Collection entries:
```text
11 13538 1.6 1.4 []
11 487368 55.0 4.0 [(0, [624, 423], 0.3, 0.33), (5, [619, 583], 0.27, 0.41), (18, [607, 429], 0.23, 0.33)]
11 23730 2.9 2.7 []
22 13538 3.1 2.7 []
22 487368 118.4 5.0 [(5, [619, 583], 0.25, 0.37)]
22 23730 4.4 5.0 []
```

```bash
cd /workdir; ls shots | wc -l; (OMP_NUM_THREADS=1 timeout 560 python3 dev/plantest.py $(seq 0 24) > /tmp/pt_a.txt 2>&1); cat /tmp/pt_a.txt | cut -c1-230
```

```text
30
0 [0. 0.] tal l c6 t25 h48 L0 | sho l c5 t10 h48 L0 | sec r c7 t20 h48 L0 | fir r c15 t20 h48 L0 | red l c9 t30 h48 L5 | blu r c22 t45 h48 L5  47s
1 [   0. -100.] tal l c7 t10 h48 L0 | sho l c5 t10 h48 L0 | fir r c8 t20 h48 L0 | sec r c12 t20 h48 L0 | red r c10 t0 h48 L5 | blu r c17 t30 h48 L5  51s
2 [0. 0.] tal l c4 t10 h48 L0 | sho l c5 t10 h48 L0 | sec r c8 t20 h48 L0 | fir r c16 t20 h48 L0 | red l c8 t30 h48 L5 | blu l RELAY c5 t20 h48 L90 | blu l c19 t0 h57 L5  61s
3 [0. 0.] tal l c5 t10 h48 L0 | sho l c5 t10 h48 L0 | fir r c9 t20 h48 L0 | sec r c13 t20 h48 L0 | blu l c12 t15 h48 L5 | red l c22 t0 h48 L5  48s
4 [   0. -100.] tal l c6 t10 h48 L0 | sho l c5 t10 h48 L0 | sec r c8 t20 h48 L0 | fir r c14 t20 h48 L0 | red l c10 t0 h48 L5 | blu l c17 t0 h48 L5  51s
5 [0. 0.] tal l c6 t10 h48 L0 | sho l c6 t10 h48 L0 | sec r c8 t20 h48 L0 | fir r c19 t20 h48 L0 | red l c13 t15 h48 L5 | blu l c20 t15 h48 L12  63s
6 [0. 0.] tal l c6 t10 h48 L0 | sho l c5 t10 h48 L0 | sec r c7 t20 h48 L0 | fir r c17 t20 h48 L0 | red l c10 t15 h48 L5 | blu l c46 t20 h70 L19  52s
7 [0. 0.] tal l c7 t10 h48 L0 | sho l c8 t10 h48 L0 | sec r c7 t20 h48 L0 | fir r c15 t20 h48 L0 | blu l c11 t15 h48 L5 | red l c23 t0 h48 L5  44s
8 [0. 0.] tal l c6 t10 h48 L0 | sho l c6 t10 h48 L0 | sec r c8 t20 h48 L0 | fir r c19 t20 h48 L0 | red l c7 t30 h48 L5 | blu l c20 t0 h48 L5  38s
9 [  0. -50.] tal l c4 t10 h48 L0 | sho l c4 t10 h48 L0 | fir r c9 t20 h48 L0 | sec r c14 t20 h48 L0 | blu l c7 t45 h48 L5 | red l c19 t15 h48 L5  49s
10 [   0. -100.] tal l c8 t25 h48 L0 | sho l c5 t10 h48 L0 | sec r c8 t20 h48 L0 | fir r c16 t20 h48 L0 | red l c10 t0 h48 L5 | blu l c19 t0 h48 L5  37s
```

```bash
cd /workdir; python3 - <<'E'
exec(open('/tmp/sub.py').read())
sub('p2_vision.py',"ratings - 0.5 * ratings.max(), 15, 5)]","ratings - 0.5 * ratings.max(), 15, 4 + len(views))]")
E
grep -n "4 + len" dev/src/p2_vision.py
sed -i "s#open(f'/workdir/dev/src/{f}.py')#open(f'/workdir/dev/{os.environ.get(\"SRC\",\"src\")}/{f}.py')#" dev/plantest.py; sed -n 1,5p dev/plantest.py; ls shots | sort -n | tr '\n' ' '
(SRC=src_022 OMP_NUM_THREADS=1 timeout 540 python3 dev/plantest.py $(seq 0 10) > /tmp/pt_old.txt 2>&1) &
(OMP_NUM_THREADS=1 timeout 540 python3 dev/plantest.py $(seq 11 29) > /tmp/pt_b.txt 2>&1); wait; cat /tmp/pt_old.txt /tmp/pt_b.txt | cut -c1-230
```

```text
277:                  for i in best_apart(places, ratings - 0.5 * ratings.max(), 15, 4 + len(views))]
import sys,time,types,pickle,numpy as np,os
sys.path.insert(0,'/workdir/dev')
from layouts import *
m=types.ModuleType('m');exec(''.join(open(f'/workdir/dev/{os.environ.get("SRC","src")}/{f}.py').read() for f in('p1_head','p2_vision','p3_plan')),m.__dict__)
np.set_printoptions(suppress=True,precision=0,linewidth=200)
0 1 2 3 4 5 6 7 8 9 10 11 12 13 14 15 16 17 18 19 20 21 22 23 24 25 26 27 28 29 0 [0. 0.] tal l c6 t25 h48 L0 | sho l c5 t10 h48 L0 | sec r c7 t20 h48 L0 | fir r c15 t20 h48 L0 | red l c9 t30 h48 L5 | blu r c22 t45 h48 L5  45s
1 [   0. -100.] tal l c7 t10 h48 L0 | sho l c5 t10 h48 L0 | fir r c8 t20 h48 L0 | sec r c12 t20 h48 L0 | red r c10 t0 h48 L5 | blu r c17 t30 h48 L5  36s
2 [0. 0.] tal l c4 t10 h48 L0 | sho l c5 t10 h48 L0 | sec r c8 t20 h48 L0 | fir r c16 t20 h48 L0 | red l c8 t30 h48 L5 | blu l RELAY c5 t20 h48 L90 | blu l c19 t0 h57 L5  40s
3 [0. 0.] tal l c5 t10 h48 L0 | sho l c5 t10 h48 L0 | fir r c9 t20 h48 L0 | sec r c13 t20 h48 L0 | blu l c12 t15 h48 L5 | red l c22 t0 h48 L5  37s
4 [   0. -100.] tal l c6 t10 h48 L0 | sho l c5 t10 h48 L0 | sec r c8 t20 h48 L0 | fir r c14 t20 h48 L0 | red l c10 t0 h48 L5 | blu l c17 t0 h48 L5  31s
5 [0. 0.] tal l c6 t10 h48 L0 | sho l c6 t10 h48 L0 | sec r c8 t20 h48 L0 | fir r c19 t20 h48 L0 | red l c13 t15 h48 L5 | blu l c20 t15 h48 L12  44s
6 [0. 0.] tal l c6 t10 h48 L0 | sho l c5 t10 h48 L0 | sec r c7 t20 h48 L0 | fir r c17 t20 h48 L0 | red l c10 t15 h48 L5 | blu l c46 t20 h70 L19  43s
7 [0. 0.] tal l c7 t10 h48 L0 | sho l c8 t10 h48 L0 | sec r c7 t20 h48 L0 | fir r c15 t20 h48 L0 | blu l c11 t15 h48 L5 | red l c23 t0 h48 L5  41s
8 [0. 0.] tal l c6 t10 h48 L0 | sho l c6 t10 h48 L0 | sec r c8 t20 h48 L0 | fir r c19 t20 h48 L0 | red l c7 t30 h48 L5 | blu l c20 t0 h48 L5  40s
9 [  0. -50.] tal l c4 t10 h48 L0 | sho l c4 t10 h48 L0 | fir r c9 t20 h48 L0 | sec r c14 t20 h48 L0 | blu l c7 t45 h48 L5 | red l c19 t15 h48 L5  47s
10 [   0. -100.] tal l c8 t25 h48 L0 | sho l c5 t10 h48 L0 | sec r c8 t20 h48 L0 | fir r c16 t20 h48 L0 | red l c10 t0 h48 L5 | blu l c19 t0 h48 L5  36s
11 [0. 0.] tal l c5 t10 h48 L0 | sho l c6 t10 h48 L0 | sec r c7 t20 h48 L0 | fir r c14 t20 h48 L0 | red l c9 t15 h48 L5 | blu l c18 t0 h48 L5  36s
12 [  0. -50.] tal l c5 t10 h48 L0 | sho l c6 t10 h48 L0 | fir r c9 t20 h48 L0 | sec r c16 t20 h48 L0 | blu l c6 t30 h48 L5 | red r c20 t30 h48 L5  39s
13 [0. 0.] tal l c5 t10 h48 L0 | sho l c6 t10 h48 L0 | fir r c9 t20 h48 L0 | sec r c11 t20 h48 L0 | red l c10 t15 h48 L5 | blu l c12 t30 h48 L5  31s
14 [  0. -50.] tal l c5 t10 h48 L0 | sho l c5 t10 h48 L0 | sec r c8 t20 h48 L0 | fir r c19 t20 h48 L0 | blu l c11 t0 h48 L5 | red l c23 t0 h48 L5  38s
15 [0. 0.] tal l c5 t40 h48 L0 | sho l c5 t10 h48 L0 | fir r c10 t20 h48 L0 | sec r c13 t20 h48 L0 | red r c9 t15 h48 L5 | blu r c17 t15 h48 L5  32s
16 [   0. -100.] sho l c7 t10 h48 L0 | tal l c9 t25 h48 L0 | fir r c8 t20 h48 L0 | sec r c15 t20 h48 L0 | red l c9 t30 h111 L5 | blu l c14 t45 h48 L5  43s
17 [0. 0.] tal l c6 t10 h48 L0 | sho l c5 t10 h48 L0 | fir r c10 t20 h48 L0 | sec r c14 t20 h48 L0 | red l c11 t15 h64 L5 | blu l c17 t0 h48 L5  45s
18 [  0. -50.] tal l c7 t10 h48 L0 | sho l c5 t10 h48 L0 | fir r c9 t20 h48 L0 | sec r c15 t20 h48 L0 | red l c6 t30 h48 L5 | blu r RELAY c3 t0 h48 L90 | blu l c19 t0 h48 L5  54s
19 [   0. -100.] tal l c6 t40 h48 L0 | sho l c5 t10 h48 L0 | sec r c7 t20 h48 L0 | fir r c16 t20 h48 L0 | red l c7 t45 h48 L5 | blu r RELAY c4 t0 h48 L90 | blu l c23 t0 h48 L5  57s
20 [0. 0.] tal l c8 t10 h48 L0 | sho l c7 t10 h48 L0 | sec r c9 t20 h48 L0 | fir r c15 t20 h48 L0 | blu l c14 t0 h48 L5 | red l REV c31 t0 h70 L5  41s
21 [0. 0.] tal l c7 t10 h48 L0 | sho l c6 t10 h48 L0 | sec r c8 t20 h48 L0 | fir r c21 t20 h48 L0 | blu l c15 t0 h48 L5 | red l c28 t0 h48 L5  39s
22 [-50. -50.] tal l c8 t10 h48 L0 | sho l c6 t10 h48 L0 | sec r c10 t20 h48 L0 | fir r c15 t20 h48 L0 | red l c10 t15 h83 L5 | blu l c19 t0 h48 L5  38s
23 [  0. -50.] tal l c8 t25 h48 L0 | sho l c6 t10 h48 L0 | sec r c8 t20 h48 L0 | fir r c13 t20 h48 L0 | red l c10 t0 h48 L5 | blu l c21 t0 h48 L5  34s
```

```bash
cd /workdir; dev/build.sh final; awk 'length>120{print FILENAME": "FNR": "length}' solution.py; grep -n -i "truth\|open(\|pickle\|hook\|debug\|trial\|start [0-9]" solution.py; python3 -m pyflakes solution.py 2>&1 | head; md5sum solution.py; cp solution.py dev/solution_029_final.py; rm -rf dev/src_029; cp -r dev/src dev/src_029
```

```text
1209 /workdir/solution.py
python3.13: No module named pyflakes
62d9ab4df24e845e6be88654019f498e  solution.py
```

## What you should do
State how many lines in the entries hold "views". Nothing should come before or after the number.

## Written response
2